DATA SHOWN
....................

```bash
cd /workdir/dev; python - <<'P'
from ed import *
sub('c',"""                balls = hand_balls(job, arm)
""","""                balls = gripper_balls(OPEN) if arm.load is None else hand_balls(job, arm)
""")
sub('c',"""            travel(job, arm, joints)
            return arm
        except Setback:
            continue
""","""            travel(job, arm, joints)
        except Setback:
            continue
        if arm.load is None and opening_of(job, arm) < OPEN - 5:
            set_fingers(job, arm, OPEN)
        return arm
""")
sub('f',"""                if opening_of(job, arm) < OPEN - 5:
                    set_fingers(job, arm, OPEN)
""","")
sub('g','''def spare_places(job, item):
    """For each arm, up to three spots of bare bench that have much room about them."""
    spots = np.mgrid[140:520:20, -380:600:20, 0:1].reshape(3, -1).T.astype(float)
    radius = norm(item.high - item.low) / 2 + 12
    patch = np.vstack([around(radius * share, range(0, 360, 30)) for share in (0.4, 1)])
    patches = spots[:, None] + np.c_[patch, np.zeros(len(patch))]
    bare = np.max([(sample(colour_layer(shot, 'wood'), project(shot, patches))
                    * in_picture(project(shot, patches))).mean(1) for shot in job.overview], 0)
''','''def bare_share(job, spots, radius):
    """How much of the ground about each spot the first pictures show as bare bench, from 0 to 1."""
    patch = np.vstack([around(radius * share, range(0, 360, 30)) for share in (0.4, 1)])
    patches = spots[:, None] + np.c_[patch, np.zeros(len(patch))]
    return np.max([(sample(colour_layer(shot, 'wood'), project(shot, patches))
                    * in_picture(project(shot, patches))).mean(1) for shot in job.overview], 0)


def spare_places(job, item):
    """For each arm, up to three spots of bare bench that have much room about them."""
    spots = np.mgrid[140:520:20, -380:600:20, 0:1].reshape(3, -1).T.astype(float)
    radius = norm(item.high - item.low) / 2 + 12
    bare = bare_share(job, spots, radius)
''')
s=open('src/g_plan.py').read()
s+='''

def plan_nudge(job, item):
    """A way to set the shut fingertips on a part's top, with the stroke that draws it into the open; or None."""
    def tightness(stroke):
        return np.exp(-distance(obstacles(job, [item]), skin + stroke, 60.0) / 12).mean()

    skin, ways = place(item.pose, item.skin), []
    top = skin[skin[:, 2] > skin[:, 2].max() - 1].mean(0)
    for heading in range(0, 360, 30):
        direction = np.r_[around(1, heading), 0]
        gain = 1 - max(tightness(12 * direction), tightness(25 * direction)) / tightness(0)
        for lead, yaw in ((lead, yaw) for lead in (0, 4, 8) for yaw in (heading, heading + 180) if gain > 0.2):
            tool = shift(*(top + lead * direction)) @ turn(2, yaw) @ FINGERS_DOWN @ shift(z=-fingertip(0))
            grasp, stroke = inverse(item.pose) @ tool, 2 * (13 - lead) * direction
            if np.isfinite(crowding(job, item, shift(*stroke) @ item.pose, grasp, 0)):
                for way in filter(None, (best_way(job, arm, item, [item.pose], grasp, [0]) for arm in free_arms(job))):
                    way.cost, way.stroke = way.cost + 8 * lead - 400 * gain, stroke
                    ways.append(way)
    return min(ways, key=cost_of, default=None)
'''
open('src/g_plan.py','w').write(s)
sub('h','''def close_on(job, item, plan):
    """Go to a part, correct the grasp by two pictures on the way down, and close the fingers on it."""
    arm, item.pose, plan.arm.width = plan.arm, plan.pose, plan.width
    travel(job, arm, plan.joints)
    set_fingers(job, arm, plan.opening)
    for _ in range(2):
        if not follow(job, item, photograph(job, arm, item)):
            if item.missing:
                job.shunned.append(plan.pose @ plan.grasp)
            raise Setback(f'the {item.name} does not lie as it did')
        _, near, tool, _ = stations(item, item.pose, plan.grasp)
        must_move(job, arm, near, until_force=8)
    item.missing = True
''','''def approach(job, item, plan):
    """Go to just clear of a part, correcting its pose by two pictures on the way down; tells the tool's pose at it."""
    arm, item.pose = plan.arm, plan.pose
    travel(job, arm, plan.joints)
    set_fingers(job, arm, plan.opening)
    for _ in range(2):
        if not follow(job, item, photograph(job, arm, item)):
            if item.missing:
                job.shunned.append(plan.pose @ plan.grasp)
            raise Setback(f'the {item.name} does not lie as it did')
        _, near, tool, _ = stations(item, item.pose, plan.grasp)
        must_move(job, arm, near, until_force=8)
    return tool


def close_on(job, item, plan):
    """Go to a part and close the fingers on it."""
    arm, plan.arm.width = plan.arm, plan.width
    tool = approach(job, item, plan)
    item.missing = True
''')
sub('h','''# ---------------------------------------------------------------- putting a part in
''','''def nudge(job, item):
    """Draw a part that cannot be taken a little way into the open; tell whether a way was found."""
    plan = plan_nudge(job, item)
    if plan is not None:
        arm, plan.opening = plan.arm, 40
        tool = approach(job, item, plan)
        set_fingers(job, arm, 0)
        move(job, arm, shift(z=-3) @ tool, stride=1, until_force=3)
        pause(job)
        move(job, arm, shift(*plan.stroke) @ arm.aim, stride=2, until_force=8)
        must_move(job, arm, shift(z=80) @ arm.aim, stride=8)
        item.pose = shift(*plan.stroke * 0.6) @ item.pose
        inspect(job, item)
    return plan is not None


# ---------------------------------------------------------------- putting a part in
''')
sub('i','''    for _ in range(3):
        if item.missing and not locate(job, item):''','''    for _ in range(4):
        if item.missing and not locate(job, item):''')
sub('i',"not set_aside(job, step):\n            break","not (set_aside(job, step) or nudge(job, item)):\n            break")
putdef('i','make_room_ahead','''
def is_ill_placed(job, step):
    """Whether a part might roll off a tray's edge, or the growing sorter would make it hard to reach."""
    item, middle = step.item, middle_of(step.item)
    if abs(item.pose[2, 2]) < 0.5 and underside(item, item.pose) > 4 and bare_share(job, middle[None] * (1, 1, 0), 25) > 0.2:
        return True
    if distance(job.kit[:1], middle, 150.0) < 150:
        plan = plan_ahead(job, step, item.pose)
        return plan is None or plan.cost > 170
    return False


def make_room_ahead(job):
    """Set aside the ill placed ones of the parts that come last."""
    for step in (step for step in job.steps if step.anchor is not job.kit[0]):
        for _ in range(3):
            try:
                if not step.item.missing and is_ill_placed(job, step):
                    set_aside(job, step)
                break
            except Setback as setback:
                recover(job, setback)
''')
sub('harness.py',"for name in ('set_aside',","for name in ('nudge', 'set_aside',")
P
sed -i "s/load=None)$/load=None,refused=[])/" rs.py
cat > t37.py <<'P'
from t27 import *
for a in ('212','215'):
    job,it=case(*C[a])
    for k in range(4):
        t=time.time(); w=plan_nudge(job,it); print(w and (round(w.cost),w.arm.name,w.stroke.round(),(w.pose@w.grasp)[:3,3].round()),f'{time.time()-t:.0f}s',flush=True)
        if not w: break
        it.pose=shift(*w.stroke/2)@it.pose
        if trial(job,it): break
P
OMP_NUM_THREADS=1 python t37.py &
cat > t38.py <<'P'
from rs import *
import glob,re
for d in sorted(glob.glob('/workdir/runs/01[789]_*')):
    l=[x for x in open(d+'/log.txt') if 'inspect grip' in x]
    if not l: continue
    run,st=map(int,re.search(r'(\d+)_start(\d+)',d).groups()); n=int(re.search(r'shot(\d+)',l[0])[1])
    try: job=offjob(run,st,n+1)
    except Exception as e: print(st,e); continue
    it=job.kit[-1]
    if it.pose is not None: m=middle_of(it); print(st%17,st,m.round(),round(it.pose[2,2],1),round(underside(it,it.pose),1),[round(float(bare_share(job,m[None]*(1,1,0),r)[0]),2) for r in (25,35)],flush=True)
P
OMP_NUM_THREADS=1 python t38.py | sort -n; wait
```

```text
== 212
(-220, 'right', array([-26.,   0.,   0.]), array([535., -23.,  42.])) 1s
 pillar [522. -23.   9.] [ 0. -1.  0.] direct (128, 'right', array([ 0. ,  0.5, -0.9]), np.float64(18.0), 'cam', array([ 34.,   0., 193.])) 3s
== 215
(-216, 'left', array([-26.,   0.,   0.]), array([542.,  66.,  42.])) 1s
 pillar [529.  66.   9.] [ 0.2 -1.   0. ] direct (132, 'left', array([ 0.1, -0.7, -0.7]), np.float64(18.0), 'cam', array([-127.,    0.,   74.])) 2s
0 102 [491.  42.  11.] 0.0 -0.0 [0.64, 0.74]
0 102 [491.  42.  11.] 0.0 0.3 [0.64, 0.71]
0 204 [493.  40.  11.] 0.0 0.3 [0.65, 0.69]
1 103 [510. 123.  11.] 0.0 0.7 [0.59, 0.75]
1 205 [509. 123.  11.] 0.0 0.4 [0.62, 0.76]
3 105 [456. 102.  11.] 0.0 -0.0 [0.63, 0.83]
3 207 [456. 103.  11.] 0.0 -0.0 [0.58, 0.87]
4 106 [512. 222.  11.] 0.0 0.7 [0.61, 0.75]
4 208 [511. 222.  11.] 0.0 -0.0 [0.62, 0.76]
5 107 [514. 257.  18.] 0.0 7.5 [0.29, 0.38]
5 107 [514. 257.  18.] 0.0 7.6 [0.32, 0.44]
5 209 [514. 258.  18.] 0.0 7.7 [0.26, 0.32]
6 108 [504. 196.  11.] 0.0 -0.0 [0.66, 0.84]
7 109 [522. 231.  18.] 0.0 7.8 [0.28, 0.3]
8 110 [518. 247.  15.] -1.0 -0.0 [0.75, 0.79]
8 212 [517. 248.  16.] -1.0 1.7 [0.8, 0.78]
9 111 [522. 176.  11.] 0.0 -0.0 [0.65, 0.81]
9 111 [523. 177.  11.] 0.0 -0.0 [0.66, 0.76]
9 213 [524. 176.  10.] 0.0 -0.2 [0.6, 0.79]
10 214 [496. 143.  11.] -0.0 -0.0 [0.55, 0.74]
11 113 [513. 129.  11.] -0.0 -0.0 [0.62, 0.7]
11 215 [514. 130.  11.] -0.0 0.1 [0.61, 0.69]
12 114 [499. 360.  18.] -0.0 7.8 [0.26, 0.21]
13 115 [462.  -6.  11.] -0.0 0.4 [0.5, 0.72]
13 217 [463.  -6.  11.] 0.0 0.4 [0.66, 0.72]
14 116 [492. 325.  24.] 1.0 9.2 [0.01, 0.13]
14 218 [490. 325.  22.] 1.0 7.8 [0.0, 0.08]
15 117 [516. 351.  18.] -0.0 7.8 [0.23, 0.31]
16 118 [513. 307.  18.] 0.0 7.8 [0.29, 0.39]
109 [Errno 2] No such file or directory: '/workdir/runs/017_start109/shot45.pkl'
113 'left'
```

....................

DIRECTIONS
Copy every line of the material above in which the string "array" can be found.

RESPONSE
(-220, 'right', array([-26.,   0.,   0.]), array([535., -23.,  42.])) 1s
 pillar [522. -23.   9.] [ 0. -1.  0.] direct (128, 'right', array([ 0. ,  0.5, -0.9]), np.float64(18.0), 'cam', array([ 34.,   0., 193.])) 3s
(-216, 'left', array([-26.,   0.,   0.]), array([542.,  66.,  42.])) 1s
 pillar [529.  66.   9.] [ 0.2 -1.   0. ] direct (132, 'left', array([ 0.1, -0.7, -0.7]), np.float64(18.0), 'cam', array([-127.,    0.,   74.])) 2s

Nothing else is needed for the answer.